In der geplanten Serie könnten nun aber einige dieser Sequel-Ideen Verwendung finden, wie Lake, der als Ausführender Produzent aktiv in die Adaption involviert sein soll, in Aussicht stellte. Wie die Geschichte des Spiels auf die Serie übertragen wird und wo genau deren Handlung ansetzt, ist noch nicht bekannt, doch soll es wohl keine haarkleine Eins-zu-eins-Adaption werden: „Die Story des Originalspiels ist unser Ausgangspunkt, die Saat, aus der die größere Geschichte wachsen wird, die wir in der Serie erforschen wollen“, so Lake. „Wir werden die Hintergründe dieses verrückten und düsteren Universums ausweiten und tiefer in bestimmte Aspekte abtauchen, als es das Spiel je getan hat.“
Die geeignete Erfahrung
Als Produktionsfirma ist Contradiction Films an der „Alan Wake“-Serie beteiligt, die schon mit der Web-Serie „Mortal Kombat: Legacy“ und den beiden „Dead Rising“-Filmen für vielbeachtete Videospiel-Adaptionen verantwortlich zeichneten. Contradiction-Chef Tomas Harlan outete sich nun nicht nur als riesiger „Alan Wake“-Fan, sondern glaubt auch, dass eine Serie ein wesentlicher besserer Weg sei, Videospiele zu adaptieren, als etwa Filme: „Wie kann man eine zehn- bis 40-stündige Erfahrung auf 90 Minuten runterbrechen?“, fragt Harlan, nur um direkt selbst zu antworten: „Ich glaube nicht, dass das geht“.

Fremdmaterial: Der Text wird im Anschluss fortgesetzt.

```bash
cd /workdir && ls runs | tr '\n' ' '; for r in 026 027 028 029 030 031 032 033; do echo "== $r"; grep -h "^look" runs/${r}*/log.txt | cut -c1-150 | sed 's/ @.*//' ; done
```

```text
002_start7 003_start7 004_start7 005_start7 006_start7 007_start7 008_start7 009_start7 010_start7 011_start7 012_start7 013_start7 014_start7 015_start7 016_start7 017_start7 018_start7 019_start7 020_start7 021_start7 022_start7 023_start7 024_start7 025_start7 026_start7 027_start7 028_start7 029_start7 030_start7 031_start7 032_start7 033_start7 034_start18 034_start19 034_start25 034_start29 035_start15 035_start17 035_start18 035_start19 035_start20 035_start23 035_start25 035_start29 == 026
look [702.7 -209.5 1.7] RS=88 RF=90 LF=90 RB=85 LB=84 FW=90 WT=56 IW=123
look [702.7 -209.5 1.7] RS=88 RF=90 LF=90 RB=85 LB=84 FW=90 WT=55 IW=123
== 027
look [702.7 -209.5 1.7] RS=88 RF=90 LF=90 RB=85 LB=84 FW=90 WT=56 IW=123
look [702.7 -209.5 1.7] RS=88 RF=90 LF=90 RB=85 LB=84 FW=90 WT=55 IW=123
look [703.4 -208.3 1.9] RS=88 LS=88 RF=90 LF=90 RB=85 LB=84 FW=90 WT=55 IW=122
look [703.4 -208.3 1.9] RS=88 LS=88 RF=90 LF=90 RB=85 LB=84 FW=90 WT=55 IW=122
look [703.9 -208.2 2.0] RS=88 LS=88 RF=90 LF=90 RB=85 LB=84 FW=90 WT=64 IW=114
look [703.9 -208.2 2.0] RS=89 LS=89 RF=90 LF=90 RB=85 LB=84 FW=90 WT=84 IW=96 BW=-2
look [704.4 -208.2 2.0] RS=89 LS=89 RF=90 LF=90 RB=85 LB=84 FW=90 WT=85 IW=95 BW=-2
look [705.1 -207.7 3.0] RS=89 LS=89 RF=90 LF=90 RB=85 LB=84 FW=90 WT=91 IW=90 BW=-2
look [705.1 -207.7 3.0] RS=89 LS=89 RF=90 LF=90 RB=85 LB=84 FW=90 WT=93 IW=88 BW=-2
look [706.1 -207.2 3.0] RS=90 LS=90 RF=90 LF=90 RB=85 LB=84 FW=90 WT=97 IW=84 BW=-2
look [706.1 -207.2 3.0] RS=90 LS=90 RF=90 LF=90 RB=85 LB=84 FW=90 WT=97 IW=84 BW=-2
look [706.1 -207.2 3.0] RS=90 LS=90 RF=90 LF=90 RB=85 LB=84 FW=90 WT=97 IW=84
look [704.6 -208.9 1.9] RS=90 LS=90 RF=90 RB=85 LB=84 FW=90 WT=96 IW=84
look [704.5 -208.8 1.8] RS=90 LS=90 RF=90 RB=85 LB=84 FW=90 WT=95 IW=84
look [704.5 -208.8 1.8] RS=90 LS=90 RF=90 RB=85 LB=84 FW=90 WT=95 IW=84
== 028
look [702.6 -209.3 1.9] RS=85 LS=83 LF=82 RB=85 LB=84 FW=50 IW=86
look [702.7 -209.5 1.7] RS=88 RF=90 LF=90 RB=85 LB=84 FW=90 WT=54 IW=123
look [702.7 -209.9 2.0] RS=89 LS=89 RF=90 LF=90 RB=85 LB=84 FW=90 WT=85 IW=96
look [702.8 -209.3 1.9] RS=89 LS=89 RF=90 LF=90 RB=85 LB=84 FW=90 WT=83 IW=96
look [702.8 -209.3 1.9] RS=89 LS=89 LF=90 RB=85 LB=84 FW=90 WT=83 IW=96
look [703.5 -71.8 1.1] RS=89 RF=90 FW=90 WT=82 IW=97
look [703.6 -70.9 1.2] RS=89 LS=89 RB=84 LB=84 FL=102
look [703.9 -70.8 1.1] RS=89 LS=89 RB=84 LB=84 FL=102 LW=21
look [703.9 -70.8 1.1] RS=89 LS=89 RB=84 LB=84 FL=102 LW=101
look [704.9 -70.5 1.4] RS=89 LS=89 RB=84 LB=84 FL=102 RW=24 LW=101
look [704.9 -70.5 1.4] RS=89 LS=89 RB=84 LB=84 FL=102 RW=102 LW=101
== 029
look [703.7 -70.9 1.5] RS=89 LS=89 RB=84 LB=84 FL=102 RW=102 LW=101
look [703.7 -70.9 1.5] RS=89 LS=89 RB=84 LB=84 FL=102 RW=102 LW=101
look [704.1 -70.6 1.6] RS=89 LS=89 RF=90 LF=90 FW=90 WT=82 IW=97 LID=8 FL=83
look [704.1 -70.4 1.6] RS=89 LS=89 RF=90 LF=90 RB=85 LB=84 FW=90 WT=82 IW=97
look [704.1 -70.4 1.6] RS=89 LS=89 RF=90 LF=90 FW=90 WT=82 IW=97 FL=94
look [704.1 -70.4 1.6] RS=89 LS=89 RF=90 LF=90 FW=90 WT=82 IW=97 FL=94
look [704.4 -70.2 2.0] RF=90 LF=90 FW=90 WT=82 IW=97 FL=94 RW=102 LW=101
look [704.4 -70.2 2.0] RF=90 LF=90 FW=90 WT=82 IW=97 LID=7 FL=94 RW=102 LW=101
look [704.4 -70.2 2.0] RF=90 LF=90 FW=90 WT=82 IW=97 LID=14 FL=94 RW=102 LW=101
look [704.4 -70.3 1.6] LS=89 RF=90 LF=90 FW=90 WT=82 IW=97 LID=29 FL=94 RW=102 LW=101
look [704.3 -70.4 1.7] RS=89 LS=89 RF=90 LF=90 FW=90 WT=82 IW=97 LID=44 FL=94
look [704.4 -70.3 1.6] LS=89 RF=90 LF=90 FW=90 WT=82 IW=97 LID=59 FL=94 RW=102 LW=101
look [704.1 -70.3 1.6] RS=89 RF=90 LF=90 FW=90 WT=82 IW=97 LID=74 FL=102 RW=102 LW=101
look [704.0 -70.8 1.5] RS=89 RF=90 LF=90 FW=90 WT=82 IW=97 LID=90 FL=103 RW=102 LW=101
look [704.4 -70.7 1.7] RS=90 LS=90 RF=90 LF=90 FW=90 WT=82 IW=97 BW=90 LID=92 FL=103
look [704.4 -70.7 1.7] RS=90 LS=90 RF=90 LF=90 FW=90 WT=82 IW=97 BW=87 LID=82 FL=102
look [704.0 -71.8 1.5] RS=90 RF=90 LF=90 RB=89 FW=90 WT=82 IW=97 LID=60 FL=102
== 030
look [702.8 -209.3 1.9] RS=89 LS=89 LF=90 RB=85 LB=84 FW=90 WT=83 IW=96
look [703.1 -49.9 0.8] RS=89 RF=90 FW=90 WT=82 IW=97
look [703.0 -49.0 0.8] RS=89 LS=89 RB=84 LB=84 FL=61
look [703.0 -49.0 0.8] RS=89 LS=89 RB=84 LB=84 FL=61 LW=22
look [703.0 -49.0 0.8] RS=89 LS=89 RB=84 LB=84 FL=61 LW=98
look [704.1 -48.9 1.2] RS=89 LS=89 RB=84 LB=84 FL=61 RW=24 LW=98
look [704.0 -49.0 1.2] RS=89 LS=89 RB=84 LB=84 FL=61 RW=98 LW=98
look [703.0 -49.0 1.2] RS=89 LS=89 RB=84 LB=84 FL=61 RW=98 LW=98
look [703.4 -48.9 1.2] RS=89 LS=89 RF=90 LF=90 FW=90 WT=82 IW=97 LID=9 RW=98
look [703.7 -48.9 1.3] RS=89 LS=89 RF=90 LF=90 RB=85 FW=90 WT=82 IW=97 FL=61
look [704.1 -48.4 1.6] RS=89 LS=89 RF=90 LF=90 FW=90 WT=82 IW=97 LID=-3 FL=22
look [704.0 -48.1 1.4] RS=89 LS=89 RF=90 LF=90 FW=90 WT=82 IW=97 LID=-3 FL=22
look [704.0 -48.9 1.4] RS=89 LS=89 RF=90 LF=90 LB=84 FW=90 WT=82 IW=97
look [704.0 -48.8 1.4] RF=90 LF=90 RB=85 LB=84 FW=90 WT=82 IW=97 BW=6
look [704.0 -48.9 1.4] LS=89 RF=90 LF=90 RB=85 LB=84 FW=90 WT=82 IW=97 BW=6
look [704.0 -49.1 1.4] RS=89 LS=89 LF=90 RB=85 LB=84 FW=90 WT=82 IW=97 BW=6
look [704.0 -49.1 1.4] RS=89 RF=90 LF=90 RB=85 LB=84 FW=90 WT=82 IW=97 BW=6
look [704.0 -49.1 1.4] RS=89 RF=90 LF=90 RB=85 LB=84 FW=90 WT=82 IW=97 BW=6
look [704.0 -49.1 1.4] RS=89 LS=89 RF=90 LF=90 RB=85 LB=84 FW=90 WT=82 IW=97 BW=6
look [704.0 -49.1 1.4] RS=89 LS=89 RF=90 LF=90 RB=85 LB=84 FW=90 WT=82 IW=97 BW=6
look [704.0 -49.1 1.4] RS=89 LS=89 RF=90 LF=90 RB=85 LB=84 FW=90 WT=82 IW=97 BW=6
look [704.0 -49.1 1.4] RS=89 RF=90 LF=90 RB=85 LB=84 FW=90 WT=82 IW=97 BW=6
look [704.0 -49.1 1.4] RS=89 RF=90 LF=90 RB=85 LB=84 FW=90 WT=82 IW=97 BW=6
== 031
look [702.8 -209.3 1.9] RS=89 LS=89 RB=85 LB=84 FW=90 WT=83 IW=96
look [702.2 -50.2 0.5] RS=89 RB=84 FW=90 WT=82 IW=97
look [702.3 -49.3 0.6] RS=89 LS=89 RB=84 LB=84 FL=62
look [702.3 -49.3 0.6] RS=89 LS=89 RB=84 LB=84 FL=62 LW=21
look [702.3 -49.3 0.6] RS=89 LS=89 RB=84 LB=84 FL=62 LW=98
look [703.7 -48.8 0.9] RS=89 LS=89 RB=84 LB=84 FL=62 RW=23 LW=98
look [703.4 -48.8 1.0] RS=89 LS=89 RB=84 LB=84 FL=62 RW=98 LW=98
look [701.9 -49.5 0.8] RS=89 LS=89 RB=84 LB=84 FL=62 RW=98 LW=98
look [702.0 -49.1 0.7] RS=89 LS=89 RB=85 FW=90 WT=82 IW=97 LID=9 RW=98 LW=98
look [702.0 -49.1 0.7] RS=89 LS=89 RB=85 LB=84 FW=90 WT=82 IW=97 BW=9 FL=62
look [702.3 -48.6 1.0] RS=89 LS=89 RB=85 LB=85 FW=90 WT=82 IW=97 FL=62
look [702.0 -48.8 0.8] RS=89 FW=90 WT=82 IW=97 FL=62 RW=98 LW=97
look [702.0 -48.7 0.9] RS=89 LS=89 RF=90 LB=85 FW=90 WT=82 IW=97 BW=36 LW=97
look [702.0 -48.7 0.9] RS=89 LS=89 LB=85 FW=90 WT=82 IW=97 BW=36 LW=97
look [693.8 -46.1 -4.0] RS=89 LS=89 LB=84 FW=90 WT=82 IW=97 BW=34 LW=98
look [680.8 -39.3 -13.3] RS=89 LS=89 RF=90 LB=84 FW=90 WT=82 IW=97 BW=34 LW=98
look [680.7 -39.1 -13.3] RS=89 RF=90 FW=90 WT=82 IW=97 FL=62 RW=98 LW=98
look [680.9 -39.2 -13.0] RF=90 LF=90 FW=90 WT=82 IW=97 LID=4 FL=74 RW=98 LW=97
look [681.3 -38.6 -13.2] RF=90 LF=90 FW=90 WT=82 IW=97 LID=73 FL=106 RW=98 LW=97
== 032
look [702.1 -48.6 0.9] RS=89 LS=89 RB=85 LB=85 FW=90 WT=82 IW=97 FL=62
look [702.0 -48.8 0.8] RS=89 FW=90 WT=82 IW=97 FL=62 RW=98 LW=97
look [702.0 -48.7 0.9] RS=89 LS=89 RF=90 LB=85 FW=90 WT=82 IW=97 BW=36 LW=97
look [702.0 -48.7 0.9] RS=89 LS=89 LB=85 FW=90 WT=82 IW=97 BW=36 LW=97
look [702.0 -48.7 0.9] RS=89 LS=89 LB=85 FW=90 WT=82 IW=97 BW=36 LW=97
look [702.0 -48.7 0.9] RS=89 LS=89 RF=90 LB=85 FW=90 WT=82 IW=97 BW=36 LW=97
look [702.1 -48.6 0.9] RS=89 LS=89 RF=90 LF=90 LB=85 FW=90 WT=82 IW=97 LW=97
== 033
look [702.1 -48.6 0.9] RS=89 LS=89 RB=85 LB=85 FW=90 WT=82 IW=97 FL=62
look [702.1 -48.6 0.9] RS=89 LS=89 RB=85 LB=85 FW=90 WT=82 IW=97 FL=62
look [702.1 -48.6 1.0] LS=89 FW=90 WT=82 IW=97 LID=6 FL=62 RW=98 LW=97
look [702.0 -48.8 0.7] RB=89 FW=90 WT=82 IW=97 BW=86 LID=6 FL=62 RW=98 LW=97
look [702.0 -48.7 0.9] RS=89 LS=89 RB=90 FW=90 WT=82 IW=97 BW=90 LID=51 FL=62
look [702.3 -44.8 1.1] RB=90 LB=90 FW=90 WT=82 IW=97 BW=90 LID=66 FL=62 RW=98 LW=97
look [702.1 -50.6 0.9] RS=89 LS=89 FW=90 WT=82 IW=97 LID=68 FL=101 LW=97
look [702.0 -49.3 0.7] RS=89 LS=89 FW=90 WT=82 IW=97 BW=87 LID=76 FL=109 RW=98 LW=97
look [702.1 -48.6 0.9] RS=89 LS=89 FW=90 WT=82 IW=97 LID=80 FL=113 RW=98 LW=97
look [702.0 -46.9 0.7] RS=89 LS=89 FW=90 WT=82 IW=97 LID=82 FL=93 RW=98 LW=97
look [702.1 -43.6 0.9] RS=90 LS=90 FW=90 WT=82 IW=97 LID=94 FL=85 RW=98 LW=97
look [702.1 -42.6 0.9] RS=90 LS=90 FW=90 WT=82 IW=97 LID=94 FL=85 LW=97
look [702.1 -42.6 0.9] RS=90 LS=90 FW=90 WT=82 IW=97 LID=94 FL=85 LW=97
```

Hinzu kommt, dass schon die Spielvorlage in Sachen Struktur wie eine TV-Serie daherkommt. So sind die einzelnen Abschnitte in mehrere Episoden eingeteilt, an deren Beginn stets noch einmal zusammengefasst wird, „was bisher geschah“. Auch abseits dessen (und der fiktiven TV-Shows innerhalb der Spiele) hat Remedy übrigens schon ein wenig Serien-Erfahrung vorzuweisen. Für „Quantum Break“ ließ das Studio seinerzeit längere Zwischensequenzen mit echten Schauspielern produzieren, die die Geschichte des Spiels ergänzen.
Bislang steht noch nicht fest, wann und wo „Alan Wake“ erscheinen wird. Wie Harlan aber verriet, wird man sich im Oktober 2018 mit einem von TV-Autor Peter Calloway („Legion“, „Under The Dome“) ausgearbeiteten Konzept an mehrere mögliche Anbieter wenden. Verschiedene Studios hätten Harlan zufolge außerdem schon jetzt Interesse an dem Projekt bekundet.